Il soutient que le préfet des Hauts-de-Seine ne lui a pas délivré de document autorisant son séjour, alors que le délai qui lui était imparti sur ce point est échu depuis le 7 octobre 2025, et qu’il n’a donc pas exécuté l’ordonnance n° 2515812 rendue par le juge des référés le 22 septembre 2025, malgré plusieurs mises en demeure adressées par son conseil.
La requête a été communiquée au préfet des Hauts-de-Seine, qui n’a pas formulé d’observations en défense.
Vu :
-
l’ordonnance n° 2515812 rendue le 22 septembre 2025 par le juge des référés du tribunal administratif de Cergy-Pontoise ;
-
les autres pièces du dossier.
Vu :
-
la loi n° 91-647 du 10 juillet 1991 relative à l’aide juridique ;
-
le décret n°2020-1717 du 28 décembre 2020 ;
-
le code de l’entrée et du séjour des étrangers et du droit d’asile ;
-
le code de justice administrative.
Le président du tribunal a désigné M. Chabauty, premier conseiller, en application des dispositions de l’article L. 511-2 du code de justice administrative, pour statuer sur les requêtes en référé.
Les parties ont été régulièrement averties du jour de l’audience du 28 octobre 2025 à 10 heures 00.
Le rapport de M. Chabauty, juge des référés, a été entendu au cours de cette audience publique, tenue en présence de Mme El Moctar, greffière d’audience, les parties n’étant ni présentes, ni représentées.
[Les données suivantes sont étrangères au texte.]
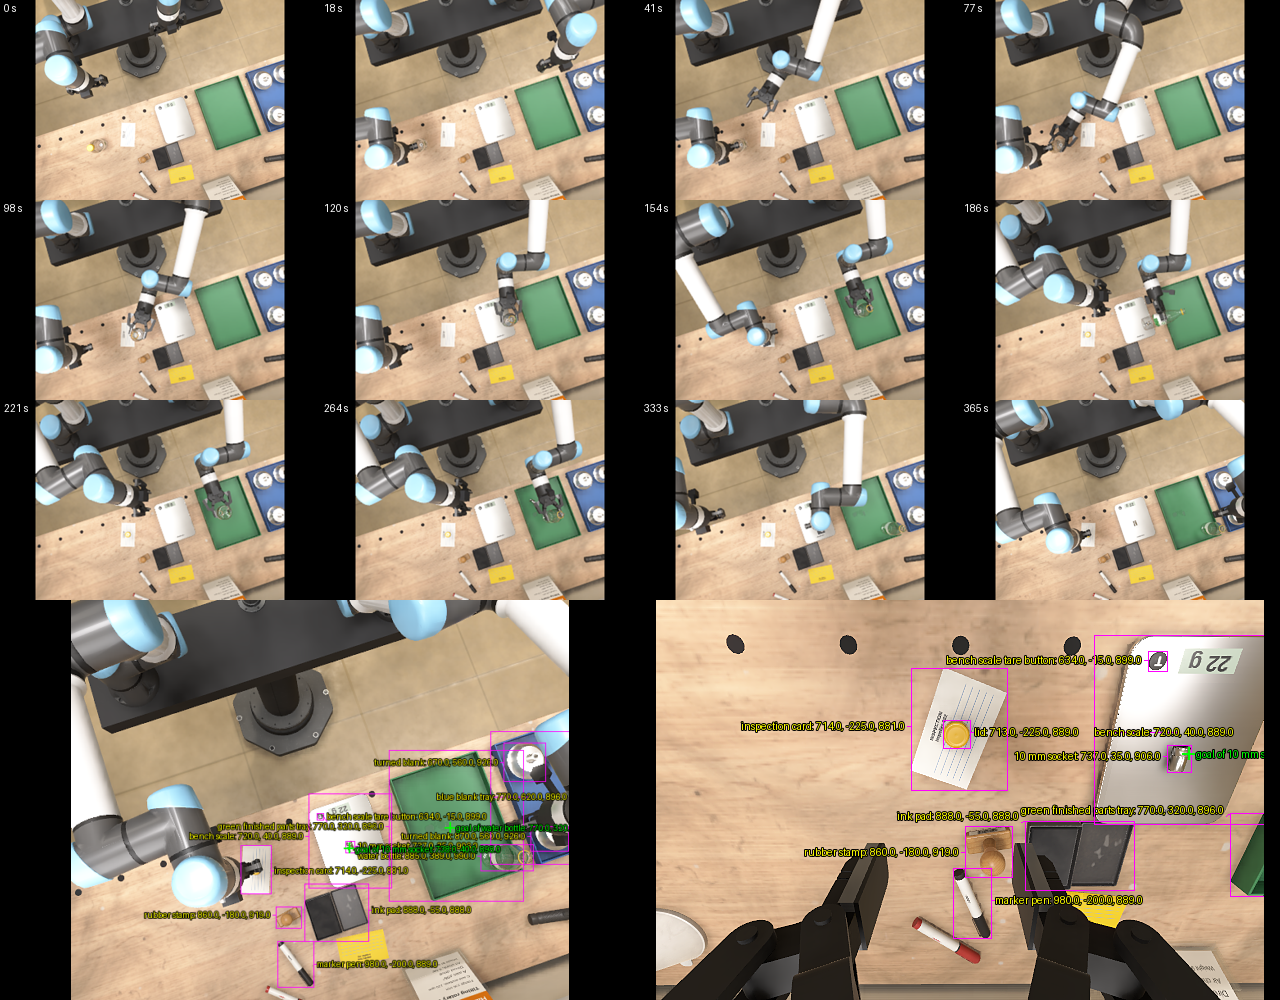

La clôture de l’instruction a été prononcée à l’issue de l’audience.
Considérant ce qui suit :
M. A… B…, ressortissant soudanais né le 17 août 1986, s’est vu accorder le bénéfice de la protection subsidiaire par une décision de la Cour nationale du droit d’asile en date du 28 juin 2024. Le même jour, il a déposé, au moyen du téléservice « ANEF », une demande de titre de séjour en vue de se voir délivrer une carte de séjour temporaire portant la mention « bénéficiaire de la protection subsidiaire », sur le fondement des dispositions de l’article L. 424-9 du code de l’entrée et du séjour des étrangers et du droit d’asile. Par une ordonnance n° 2515812 du 22 septembre 2025, le juge des référés du présent tribunal, statuant sur le fondement des dispositions de l’article L. 521-1 du code de justice administrative, d’une part, a ordonné la suspension de l’exécution de la décision implicite par laquelle le préfet des Hauts-de-Seine a rejeté la demande de titre de séjour du requérant et, d’autre part, a enjoint au préfet des Hauts-de-Seine de réexaminer la situation de M. B… dans un délai d’un mois à compter de la notification de ladite ordonnance et de délivrer à l’intéressé une attestation de prolongation d’instruction l’autorisant à travailler dans un délai de quinze jours à compter de la notification de ladite ordonnance. Soutenant que cette dernière injonction n’a pas été exécutée, le requérant saisit de nouveau le juge des référés, sur le fondement des dispositions de l’article L. 521-4 du code de justice administrative, et demande à ce qu’il soit enjoint au préfet des Hauts-de-Seine de lui délivrer une attestation de prolongation d’instruction dans un délai de vingt-quatre heures à compter de la notification de l’ordonnance à intervenir, sous astreinte de 500 euros par jour de retard, tout en maintenant le dispositif initial relatif au délai fixé pour le réexamen de sa demande de titre de séjour.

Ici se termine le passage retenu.